Dieser kleine Sieg der Barmherzigkeit über die Bilanzen ist als Erklärung, wieso ich heute Veganer bin, ausreichend. Und wieso ich dabei helfe, Schlachthöfe zu bauen. Das ist weder ein Paradox noch Ironie. Der gleiche Impuls, der mich persönlich auf Fleisch, Milchprodukte und Eier verzichten lässt, hat mich auch dazu gebracht, einen Schlachthof zu schaffen, der Frank gehört und der als Vorbild für andere dienen kann. Wenn man sie nicht besiegen kann, soll man sich ihnen anschließen? Nein. Es geht vor allem darum, klar zu definieren, wer sie sind.

7.

Meine Wahl

NACHDEM ICH NUN FAST drei Jahre lang viel über Viehzucht gelernt habe, ist meine Haltung in zweierlei Hinsicht entschlossener geworden. Ich bin überzeugter Vegetarier geworden, während ich vorher unentschlossen zwischen verschiedenen Ernährungsprinzipien schwankte. Inzwischen kann ich mir kaum noch vorstellen, das zu ändern. Ich möchte einfach ganz und gar nichts mit industrieller Tierhaltung zu tun haben, und das kann ich realistischerweise nur so erreichen.

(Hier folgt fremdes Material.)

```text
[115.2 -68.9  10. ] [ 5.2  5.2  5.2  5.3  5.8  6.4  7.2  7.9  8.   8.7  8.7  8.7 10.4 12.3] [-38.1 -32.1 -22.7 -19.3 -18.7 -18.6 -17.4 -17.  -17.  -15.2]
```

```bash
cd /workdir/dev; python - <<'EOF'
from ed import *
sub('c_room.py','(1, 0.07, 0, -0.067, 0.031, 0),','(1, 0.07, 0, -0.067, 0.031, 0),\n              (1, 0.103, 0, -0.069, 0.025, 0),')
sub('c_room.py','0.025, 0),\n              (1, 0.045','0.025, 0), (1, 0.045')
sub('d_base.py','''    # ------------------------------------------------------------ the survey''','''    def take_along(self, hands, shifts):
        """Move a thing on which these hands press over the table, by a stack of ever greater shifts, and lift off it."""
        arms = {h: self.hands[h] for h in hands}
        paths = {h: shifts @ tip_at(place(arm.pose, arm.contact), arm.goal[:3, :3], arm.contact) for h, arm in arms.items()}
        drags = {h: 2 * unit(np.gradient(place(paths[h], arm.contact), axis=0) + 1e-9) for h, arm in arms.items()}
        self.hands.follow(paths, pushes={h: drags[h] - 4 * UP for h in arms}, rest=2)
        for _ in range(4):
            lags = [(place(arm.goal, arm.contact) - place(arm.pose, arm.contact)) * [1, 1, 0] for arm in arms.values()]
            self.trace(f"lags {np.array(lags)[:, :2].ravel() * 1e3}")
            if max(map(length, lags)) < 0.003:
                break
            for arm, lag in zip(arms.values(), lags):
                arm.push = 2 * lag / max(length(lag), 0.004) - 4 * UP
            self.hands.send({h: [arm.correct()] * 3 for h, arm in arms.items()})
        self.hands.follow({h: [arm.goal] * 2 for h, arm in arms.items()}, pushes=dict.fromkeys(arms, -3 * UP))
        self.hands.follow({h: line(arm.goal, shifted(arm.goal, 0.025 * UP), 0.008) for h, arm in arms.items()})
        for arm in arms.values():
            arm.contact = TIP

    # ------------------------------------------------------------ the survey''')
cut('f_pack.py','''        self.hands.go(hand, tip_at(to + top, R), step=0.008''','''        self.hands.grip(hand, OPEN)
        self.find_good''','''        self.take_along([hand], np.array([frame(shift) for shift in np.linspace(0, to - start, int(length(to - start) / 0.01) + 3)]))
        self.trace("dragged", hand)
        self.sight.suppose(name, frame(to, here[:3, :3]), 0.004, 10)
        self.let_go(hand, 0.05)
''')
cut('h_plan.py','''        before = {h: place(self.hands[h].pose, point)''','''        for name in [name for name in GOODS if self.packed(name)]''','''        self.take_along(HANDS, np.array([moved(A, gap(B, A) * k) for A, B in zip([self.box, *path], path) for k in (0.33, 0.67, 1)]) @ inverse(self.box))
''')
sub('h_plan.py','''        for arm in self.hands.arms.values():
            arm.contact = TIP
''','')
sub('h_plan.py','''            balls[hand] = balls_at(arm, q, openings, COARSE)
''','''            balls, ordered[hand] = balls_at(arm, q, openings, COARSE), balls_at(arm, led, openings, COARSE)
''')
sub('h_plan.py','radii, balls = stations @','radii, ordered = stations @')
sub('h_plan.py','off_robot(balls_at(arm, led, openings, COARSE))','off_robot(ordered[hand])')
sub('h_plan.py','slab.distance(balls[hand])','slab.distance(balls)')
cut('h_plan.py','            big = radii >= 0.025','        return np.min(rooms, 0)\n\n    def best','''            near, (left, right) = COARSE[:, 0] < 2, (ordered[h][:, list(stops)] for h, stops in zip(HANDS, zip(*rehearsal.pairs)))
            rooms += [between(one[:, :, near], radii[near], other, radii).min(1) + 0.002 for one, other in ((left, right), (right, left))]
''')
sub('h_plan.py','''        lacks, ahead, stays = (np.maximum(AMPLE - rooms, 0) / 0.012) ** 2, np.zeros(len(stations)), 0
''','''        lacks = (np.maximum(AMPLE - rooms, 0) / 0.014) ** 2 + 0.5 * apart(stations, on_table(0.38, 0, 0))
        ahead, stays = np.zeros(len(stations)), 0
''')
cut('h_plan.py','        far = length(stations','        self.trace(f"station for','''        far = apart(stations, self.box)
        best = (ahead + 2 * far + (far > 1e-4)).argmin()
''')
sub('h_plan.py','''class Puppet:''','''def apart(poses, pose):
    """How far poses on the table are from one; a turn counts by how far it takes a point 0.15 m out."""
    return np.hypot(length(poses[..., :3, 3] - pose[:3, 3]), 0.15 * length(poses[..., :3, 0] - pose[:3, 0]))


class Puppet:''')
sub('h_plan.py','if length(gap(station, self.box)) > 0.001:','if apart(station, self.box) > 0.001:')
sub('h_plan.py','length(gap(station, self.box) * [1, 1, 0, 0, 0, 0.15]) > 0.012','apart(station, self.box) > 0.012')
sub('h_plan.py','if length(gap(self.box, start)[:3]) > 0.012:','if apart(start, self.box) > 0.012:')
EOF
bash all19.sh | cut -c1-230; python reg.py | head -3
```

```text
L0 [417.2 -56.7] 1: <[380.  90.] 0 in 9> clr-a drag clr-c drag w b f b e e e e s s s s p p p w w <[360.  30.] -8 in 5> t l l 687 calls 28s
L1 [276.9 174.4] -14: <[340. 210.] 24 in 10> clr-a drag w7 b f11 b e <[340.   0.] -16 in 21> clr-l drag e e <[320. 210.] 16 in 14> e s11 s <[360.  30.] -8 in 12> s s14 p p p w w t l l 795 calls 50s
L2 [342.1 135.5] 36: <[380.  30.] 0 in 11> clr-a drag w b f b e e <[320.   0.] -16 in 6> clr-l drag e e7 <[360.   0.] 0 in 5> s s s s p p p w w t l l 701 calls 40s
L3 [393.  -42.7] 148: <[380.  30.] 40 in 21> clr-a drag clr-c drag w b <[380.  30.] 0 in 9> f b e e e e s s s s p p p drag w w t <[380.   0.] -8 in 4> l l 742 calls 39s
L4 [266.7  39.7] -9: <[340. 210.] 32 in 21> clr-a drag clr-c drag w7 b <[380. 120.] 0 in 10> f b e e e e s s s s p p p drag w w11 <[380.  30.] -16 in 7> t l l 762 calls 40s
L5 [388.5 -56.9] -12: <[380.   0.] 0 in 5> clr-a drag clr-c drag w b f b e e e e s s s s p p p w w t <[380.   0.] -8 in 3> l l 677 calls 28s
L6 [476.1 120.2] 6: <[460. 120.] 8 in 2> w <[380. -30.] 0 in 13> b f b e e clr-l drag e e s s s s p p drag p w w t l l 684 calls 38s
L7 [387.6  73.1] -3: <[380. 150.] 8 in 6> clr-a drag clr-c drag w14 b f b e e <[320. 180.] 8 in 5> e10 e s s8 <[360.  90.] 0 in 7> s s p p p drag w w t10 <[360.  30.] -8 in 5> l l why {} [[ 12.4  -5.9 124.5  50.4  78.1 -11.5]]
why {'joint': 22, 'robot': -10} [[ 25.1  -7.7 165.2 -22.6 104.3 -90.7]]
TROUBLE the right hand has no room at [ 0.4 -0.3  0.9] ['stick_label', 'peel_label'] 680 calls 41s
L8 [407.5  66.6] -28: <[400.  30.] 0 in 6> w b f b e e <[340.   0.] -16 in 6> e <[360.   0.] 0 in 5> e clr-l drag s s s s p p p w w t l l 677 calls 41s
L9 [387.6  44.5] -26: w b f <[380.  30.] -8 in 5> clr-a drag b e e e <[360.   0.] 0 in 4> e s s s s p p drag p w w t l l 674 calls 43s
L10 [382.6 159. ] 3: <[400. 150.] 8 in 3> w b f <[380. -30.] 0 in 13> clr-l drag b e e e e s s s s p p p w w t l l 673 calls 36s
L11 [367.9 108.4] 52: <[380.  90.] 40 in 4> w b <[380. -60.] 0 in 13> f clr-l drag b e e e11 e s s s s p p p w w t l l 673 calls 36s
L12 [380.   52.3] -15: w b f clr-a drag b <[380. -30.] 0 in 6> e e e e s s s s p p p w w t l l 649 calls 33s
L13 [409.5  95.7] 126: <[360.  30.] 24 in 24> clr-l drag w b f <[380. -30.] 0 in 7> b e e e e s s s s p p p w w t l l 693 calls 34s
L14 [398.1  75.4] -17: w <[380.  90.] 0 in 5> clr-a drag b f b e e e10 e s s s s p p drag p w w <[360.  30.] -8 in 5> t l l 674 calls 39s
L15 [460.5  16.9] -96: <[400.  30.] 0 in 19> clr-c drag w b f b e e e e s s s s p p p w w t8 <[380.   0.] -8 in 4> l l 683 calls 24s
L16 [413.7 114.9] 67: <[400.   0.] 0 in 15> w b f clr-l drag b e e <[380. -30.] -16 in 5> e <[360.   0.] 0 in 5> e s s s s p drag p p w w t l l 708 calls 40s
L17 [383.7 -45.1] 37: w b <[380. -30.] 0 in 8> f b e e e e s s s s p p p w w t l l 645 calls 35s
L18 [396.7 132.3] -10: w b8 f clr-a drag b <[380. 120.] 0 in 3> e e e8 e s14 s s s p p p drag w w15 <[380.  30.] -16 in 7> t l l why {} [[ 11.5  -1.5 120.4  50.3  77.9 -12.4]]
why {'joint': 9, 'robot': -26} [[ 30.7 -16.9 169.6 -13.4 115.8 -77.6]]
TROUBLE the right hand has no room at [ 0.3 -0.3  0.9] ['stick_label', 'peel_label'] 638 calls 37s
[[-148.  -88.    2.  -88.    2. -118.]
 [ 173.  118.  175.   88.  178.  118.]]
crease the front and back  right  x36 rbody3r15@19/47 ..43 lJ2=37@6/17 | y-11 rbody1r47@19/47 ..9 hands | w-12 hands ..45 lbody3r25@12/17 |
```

Doch andererseits hat mich die Vision nachhaltiger Landwirtschaft, die Tieren ein gutes Leben (so gut wie für unsere Hunde und Katzen) und einen leichten Tod bietet (so leicht, wie wir ihn unseren leidenden, todkranken Haustieren gönnen), stark berührt. Paul, Bill, Nicolette und vor allem Frank sind nicht bloß gute Menschen, sondern außergewöhnliche Menschen. Ihren Rat sollte ein Präsident suchen, wenn er einen Landwirtschaftsminister ernennen will. Ich wünsche mir, dass unsere gewählten Vertreter Farmen wie ihre bauen, dass unser Wirtschaftssystem sie unterstützt.

Die Fleischindustrie versucht, alle Menschen, die eine solche zweigleisige Position vertreten, als vegetarische Fundamentalisten anzuschwärzen, die bloß ihre radikale Agenda tarnen wollen. Aber Rancher können Vegetarier sein, Veganer können Schlachthäuser bauen, und ich kann als Vegetarier die beste Art der Tierhaltung unterstützen.

Ich bin persönlich überzeugt, dass Franks Geflügelfarm anständig geführt wird, aber wie sicher kann ich mir über den Alltagsbetrieb anderer Höfe sein, die seinem Vorbild nacheifern? Wie sicher sollte ich sein können? Ist die Strategie des wählerischen Allesessers »naiver« als die des Vegetariers?